つげ義春VS片山慎三 | 映画ブログ 市川裕隆の燃えよ ヒロゴン


漫画家つげ義春さんの映画化作品の最高傑作は、「無能の人」だろうか?
それとも「リアリズムの宿」だろうか?
「雨の中の慾情」が現在、上映されている。


つげ義春さんの奥様である藤原マキさんの文庫本を本屋で見つけたのは、20歳頃だ。
「幸せって何?」と問い掛けるその本は、自分の心を抉った。
幸せの在り方が分からず、自分が混沌としていた時期だからだ。


つげ義春さんの漫画と出会うのは、ずっと先。
独特のタッチ、独特の世界観、つげさんにしか描けない漫画。
癖になって虜になる人も多いだろう。


映画化作品は他にも「ゲンセンカン主人」や「ねじ式」。
製作者側がトライしたい気持ちは分かる。
しかも「さがす」の片山慎三監督である、覚悟を持って挑んだであろうことは推測出来る。

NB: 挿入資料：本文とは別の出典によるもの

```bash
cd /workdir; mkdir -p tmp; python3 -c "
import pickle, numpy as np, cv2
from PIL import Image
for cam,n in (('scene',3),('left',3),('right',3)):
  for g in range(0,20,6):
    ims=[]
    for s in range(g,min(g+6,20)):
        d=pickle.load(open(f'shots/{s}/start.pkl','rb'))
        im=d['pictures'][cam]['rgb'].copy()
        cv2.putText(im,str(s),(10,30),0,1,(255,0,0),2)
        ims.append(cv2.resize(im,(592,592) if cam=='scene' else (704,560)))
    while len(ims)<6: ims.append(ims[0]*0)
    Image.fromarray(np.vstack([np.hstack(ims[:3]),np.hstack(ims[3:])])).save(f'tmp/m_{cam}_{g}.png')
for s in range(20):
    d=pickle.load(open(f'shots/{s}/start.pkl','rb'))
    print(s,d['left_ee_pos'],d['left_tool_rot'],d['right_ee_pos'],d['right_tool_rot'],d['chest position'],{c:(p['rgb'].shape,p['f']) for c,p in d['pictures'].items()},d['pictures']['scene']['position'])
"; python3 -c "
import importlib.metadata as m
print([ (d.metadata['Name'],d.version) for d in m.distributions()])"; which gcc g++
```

もちろんつげ義春作品ではあるが、片山慎三色が色濃く出た作品になった。
現場でかなり変えた箇所も多いようで、脚本からはだいぶ逸脱したよう。
つげ義春作品であるから、物語を追うというものでもない。


オープニングから心は掴まれる。
劇的なエロス。
あとはもういいじゃないか、つげ義春作品の映画化なんだから自由で。


まるで映画への挑戦状。
分かるとか分からないなんて、きっとどうでもいいのだ。
こんなラブストーリーもあっていいが、普通の物語を期待すると後悔するので要注意!